Simply put, a reverse mortgage is a special loan program available to senior homeowners aged 62 and over. The uniqueness of a reverse mortgage is the homeowner’s ability to receive money from the lender without interest, instead of making payments to the lending institution through a conventional home loan. There are typically three ways to receive this money: by means of a lump sum, a series of payment installments, or as a line of credit that can be drawn upon at any time.

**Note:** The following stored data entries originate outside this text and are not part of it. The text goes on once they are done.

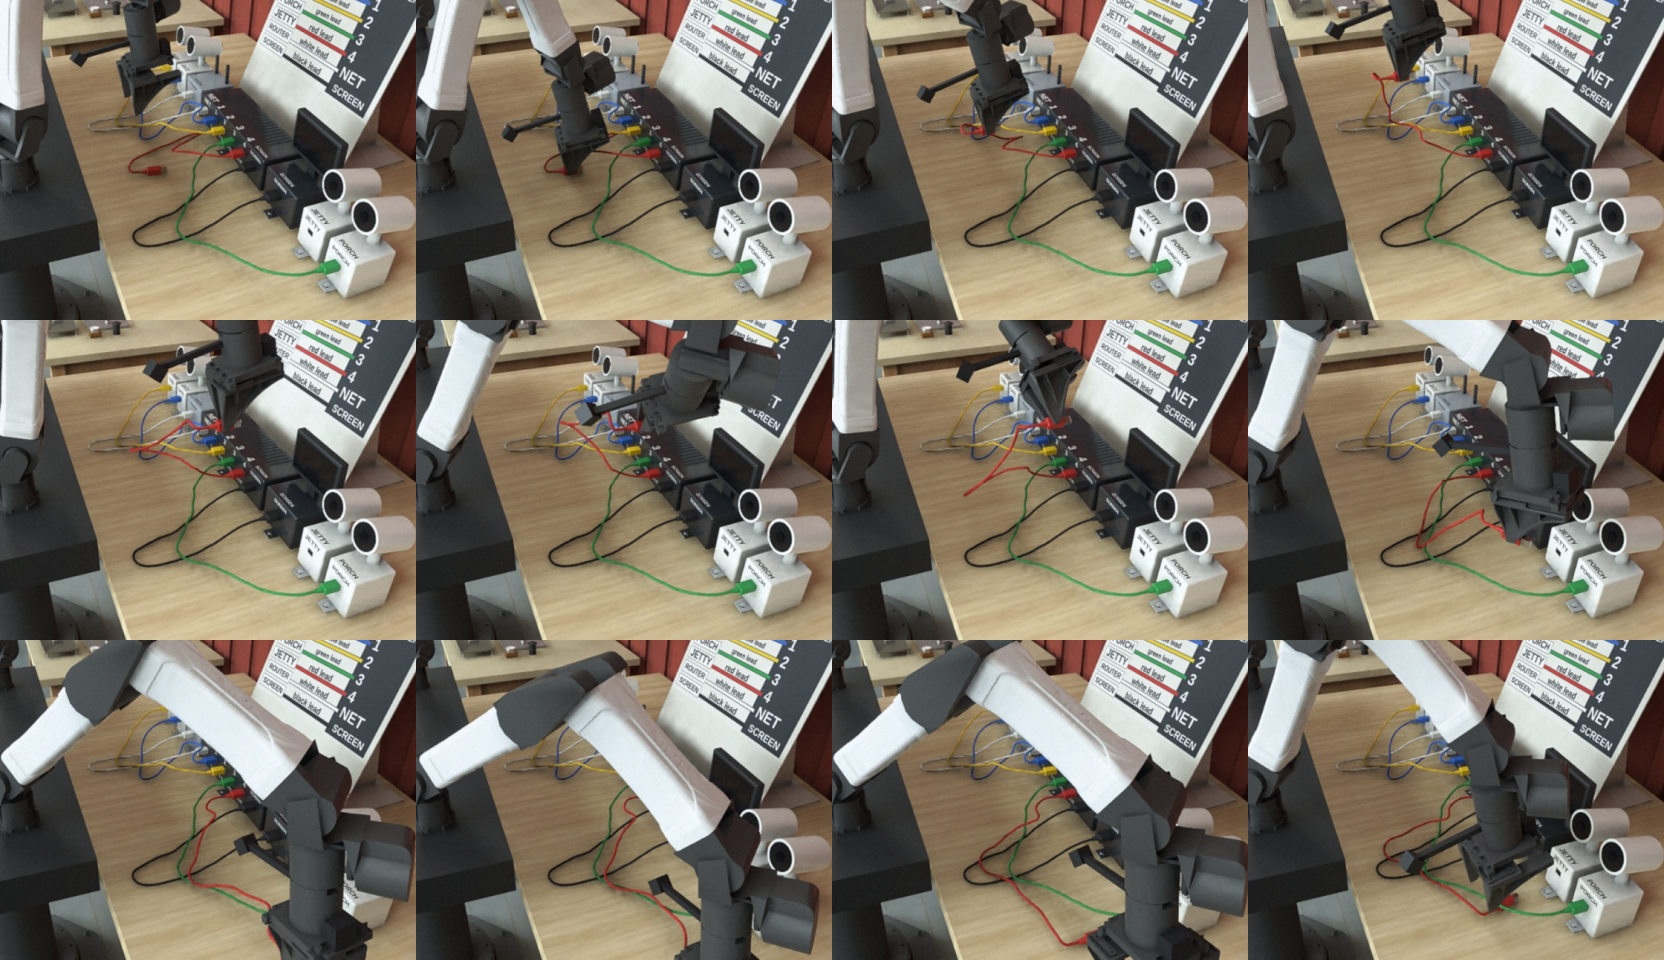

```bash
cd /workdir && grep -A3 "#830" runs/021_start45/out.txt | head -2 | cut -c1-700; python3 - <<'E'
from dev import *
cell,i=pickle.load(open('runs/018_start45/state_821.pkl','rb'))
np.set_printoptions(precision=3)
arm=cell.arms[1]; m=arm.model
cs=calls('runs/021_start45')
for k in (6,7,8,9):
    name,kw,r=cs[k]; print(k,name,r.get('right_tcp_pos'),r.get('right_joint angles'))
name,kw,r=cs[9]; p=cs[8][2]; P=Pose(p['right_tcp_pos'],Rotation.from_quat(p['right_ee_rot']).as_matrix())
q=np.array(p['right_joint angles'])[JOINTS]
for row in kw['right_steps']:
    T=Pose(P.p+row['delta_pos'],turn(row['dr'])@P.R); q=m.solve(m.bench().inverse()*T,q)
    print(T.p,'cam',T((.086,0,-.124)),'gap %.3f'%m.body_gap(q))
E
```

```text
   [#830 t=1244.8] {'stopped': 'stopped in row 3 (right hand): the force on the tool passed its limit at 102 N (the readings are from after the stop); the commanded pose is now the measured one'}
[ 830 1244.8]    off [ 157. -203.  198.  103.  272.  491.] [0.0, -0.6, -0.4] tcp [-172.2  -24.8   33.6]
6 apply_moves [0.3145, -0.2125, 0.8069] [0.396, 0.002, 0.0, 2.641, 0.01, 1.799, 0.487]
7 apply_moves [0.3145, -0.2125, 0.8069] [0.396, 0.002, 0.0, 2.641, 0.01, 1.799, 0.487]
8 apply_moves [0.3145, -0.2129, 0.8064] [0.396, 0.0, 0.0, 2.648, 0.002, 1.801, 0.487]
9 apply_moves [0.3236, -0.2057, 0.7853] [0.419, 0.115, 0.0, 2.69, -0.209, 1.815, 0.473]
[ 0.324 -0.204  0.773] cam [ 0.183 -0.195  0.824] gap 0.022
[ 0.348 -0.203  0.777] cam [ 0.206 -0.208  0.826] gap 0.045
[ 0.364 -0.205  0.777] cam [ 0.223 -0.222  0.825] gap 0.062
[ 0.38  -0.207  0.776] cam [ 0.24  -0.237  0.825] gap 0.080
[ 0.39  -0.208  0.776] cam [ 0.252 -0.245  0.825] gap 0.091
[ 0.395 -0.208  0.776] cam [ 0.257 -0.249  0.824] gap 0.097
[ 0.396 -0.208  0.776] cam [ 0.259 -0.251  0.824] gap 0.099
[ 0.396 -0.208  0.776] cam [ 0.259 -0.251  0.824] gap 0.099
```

A reverse mortgage loan is only required to be repaid when the home is no longer occupied by you or your spouse. This repayment is usually accomplished through the sale of the home. Once the home has been sold and the reverse mortgage balance has been paid in full, any remaining proceeds go to you or your estate. Essentially, with a reverse mortgage loan, you are allowed to remain in your house until you either pass away or vacate, upon which the remaining amount of the loan must be paid in full.  The hope is that you will have continued to build equity in the home in order to not only pay off the loan, but realize some money after the sale for yourself or your estate.

There are numerous advantages that come with a reverse mortgage loan. The income received from a reverse mortgage loan can help you make ends meet should social security and retirement funds not be enough. Evidence of this fact is that, according to the US Department of Labor, the number of seniors returning to work has increased more than twenty five percent in the last decade. The obvious reason: retirees can no longer support themselves on social security and retirement alone. When receiving a reverse mortgage loan, you can add that amount of money to your other income, thus reducing the financial level of stress in your retirement.

In addition, the money received from a reverse mortgage is tax free.  As we continue to see taxes eat up more and more of the income retirees receive, the tax free benefit of a reverse mortgage is indeed a huge plus. Even more of a benefit: a reverse mortgage does not disqualify you for Medicare or social security benefits, much needed by seniors aged sixty-two and over.

Hopefully, this article has helped answer your question “how does a reverse mortgage work” and cleared up some confusion as to the benefits available for seniors considering applying for a reverse mortgage loan.